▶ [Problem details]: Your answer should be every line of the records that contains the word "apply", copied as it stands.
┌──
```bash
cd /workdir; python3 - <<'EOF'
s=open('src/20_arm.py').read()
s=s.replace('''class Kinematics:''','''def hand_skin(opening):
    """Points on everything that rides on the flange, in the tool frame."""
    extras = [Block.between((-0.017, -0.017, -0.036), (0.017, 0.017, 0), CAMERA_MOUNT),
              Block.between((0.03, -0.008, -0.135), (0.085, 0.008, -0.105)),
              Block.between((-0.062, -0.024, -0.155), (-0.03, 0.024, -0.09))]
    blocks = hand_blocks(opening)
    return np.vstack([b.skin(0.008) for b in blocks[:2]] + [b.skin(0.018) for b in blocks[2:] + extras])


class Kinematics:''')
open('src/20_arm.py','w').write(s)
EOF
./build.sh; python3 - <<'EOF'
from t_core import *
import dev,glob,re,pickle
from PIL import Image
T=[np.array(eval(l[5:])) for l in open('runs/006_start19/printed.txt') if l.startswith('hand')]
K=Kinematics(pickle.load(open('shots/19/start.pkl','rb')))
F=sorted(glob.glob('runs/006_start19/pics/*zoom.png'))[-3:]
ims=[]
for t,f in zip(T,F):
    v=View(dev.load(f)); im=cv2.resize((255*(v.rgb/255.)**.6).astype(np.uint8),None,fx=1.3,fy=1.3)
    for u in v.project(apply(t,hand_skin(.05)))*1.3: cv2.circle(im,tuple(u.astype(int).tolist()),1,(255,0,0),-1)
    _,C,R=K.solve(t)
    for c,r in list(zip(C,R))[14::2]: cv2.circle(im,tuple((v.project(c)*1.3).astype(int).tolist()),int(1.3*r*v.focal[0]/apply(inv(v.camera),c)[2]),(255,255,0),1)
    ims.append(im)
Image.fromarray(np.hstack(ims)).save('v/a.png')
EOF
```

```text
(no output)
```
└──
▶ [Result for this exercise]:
    for u in v.project(apply(t,hand_skin(.05)))*1.3: cv2.circle(im,tuple(u.astype(int).tolist()),1,(255,0,0),-1)
    for c,r in list(zip(C,R))[14::2]: cv2.circle(im,tuple((v.project(c)*1.3).astype(int).tolist()),int(1.3*r*v.focal[0]/apply(inv(v.camera),c)[2]),(255,255,0),1)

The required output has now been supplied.